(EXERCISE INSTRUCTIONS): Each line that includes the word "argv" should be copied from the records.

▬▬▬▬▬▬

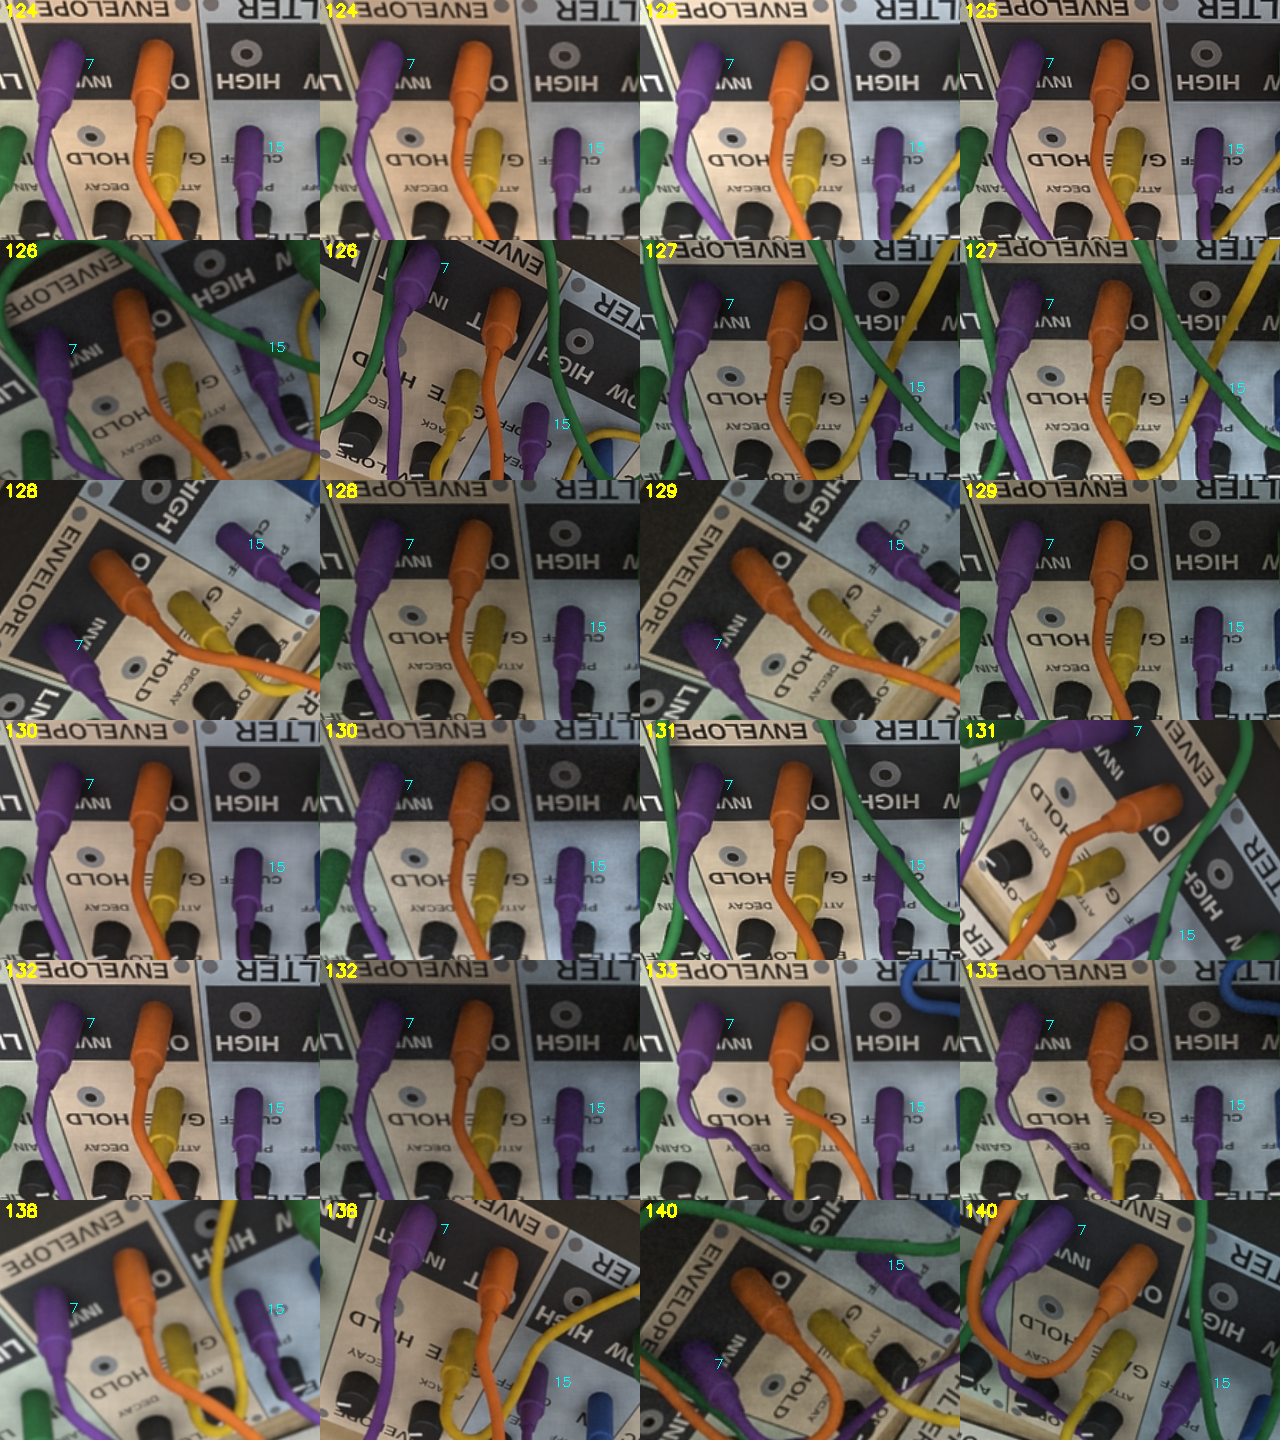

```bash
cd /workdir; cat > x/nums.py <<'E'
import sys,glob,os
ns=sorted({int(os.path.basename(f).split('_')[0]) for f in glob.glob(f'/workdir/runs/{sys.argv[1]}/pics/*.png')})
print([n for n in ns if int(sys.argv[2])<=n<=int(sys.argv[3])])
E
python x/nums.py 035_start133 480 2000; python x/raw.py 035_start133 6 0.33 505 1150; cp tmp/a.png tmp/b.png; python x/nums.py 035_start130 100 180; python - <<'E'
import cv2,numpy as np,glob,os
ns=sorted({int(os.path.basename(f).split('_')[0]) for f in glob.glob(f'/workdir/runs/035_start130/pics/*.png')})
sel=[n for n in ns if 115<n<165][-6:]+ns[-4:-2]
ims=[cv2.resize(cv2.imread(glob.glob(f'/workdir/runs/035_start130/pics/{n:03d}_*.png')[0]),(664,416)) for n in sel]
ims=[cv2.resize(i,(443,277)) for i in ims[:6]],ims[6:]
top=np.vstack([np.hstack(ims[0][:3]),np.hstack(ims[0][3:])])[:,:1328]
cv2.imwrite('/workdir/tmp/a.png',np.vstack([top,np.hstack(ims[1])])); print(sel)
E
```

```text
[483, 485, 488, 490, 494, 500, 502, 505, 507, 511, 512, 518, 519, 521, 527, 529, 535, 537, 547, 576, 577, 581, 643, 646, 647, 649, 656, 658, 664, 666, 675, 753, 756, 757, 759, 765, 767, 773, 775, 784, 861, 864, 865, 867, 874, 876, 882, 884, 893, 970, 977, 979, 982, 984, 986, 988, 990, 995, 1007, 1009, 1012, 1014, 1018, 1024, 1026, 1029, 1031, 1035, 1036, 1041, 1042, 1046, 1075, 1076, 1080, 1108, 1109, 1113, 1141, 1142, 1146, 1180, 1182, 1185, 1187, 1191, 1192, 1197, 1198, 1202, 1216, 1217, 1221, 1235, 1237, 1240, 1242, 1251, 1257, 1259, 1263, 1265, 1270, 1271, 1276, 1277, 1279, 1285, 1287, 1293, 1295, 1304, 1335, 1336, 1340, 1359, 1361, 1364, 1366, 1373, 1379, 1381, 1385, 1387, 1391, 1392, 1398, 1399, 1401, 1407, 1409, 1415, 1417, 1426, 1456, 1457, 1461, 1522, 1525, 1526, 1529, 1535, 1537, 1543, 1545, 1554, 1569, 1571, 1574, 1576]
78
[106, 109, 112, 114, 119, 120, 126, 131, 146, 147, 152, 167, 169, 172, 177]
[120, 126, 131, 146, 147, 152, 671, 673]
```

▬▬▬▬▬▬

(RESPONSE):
ns=sorted({int(os.path.basename(f).split('_')[0]) for f in glob.glob(f'/workdir/runs/{sys.argv[1]}/pics/*.png')})
print([n for n in ns if int(sys.argv[2])<=n<=int(sys.argv[3])])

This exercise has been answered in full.